Department of Keratonosus, Weifang Eye Hospital, Weifang, Shandong, China (mainland).
Department of Laboratory Medicine, Weifang Yidu Central Hospital, Qingzhou, Shandong, China (mainland).
Med Sci Monit. 2022 Apr 5;28:e935359. doi: 10.12659/MSM.935359.

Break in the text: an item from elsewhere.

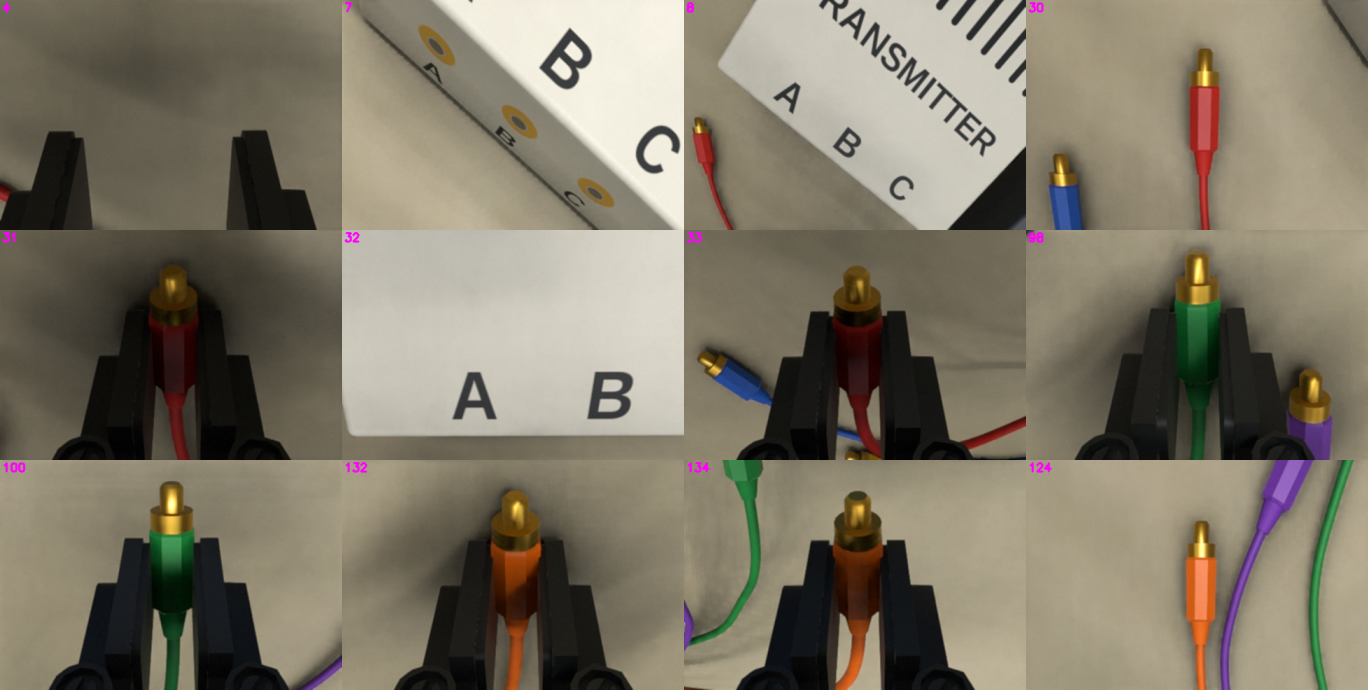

BACKGROUND Allergic conjunctivitis, one of the frequently occurring ocular surface diseases, can cause mucus discharge, itchy sensation, conjunctival hyperemia, and papillary formation. Seasonal allergic conjunctivitis (SAC) is associated with xerophthalmia and instability of tear film. Meibomian gland (MG) can secrete lipids to avoid xerophthalmia. However, there have been few reports on MG morphological alterations of SAC patients. This study aimed to examine the morphological alterations of MG among SAC patients. MATERIAL AND METHODS Our study included 89 eyes from 89 patients with SAC and 112 eyes of healthy volunteers. The symptoms were assessed by ocular surface disease index (OSDI) questionnaire. Then, the tests shown below were carried out, including tear evaporation rate from the ocular surface (TEROS), slit-lamp examination, break-up time (BUT) of tear film, Schirmer test I, vital staining, meibography, and meibum expression grading. MG was examined with laser scanning confocal microscopy (LSCM). RESULTS Relative to the control group, the OSDI was significantly higher in the SAC group. TEROS values, BUT, vital staining, MG expression, MG distortion rates, and MG dropout grades were significantly worse in the SAC group compared with the control group. As suggested by LSCM, SAC patients had markedly worse averages of parameters compared with controls. CONCLUSIONS The patients with SAC have more significant morphological and cytological changes in the MG. The Keratograph 5M system and LSCM are effective methods for evaluating MG status and ocular surface diseases.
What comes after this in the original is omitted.